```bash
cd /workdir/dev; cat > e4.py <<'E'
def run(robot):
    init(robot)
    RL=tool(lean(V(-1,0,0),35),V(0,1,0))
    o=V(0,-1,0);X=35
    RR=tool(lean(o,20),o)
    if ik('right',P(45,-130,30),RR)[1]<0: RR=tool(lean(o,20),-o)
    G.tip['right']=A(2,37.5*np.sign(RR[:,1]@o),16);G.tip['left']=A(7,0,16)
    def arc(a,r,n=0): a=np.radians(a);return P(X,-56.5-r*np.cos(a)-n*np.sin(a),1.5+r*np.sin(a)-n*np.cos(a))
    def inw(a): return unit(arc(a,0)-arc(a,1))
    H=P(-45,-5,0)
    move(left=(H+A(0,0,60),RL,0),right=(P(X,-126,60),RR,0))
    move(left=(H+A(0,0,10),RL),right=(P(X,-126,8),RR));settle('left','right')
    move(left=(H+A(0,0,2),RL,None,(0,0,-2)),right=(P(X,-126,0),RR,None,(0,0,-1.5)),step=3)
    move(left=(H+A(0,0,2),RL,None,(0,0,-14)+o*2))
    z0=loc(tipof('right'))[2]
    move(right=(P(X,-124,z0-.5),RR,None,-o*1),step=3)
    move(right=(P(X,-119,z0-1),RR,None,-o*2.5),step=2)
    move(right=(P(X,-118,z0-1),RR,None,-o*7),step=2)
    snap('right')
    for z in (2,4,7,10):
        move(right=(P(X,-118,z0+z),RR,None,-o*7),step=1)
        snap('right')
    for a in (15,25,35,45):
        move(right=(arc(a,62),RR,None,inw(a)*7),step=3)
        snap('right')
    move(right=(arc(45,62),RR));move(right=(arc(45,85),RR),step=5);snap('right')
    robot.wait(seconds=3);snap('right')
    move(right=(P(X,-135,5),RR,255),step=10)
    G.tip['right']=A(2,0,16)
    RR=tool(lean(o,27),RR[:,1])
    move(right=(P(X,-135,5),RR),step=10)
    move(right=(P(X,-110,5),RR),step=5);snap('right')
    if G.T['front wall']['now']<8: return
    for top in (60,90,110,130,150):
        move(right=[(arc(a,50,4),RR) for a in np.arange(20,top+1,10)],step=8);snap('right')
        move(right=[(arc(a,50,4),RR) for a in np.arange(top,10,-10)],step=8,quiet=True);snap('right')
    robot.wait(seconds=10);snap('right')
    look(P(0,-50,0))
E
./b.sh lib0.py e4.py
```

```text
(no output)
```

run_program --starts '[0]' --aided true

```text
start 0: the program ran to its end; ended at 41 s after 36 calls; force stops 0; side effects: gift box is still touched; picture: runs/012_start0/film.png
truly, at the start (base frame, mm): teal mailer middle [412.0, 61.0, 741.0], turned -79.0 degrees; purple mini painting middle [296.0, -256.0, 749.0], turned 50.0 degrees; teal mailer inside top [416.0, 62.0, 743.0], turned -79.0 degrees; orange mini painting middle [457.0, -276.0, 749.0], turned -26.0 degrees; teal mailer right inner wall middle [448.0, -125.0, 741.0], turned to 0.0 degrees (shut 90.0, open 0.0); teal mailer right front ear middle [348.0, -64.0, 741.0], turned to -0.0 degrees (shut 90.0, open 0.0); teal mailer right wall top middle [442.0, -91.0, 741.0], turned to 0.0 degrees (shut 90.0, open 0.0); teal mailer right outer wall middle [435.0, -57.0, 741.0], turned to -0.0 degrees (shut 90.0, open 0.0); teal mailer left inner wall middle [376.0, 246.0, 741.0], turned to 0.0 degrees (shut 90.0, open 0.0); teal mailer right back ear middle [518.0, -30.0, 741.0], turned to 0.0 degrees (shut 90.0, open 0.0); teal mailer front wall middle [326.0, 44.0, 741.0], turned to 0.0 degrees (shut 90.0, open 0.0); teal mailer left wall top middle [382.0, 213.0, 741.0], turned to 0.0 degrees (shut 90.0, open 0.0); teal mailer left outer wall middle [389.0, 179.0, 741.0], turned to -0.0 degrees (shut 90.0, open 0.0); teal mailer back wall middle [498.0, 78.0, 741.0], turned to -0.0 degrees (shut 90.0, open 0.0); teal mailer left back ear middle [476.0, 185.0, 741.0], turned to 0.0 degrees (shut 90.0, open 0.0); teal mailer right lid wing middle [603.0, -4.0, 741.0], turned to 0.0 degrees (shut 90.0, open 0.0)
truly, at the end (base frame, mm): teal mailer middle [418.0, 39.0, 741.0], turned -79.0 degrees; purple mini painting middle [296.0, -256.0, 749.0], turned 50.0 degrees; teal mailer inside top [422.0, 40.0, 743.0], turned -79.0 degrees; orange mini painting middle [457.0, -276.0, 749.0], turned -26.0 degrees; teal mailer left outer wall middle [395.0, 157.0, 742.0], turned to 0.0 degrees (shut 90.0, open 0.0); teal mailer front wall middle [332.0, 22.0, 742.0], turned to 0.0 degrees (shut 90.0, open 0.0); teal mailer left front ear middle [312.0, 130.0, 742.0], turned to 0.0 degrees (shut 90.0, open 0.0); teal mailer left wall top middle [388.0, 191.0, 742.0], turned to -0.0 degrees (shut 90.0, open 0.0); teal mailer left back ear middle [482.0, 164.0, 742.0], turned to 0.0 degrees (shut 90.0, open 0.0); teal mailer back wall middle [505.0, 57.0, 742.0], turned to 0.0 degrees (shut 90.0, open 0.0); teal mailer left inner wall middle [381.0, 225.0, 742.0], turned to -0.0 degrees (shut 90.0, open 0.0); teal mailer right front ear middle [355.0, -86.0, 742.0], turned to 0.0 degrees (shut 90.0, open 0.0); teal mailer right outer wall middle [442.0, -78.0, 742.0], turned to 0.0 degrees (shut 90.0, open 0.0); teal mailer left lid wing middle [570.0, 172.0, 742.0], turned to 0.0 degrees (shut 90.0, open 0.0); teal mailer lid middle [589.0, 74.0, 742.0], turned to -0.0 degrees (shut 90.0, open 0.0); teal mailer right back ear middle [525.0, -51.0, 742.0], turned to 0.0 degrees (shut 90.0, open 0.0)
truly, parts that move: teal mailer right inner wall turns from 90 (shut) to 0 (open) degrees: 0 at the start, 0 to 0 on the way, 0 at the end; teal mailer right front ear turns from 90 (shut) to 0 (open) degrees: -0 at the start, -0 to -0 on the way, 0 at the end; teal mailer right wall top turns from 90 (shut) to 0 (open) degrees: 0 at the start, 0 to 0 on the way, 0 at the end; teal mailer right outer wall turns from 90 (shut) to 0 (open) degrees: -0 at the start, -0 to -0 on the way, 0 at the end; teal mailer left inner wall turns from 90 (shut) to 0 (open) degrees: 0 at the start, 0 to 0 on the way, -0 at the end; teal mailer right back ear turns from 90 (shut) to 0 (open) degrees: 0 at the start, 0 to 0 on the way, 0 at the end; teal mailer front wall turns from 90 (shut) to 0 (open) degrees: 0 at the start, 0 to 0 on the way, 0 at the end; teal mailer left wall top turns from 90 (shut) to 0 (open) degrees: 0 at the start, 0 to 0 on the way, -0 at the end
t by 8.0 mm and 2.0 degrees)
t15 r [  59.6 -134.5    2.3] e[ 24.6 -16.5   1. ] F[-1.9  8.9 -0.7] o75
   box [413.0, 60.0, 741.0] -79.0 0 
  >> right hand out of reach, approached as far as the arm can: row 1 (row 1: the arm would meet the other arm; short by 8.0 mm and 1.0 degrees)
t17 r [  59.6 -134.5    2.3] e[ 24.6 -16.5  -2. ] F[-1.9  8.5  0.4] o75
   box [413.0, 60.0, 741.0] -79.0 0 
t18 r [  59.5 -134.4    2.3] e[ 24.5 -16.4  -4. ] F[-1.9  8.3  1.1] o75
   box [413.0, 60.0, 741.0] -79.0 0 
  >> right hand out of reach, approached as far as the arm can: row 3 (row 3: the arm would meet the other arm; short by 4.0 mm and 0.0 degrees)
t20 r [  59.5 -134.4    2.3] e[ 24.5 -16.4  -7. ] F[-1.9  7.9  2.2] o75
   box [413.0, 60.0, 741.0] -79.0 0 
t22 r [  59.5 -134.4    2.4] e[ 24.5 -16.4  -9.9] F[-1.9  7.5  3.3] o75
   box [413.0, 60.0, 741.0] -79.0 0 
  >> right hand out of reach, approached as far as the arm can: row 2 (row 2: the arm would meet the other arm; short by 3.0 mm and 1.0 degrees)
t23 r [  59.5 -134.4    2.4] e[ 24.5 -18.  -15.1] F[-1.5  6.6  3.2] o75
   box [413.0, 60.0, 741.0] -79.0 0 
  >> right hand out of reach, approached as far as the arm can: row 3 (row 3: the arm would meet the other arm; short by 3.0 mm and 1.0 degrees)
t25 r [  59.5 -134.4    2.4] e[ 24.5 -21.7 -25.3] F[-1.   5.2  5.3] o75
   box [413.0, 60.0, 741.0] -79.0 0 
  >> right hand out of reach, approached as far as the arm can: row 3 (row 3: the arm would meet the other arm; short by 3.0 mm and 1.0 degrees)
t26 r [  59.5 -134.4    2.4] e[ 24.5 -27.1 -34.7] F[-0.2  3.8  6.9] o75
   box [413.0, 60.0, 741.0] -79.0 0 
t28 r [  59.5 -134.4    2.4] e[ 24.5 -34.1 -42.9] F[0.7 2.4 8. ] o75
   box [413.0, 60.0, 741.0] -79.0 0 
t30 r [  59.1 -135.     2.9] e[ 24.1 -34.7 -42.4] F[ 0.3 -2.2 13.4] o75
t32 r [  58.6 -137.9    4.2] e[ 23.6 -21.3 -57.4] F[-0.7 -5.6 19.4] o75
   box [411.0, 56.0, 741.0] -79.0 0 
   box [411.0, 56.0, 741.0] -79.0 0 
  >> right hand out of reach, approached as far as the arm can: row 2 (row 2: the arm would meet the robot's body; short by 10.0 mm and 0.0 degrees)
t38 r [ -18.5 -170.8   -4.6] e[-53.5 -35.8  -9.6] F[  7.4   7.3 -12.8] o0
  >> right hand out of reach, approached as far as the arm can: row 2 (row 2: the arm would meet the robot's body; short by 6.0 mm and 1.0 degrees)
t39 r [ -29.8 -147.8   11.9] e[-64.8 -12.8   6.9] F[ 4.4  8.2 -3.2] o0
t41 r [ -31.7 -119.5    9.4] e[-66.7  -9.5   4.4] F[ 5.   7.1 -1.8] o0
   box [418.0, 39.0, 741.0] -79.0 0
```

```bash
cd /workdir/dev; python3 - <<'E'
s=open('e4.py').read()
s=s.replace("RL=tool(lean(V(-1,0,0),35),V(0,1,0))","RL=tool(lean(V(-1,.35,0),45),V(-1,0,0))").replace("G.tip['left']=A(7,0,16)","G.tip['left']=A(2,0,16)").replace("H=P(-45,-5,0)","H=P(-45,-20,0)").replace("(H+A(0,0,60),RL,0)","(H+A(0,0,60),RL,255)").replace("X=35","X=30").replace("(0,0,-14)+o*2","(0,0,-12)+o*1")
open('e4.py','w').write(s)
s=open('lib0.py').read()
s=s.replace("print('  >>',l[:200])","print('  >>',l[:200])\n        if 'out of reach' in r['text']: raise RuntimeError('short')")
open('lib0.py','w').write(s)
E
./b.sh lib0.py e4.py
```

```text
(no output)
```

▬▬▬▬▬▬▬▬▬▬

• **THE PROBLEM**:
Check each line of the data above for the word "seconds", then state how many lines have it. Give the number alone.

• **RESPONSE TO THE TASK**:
2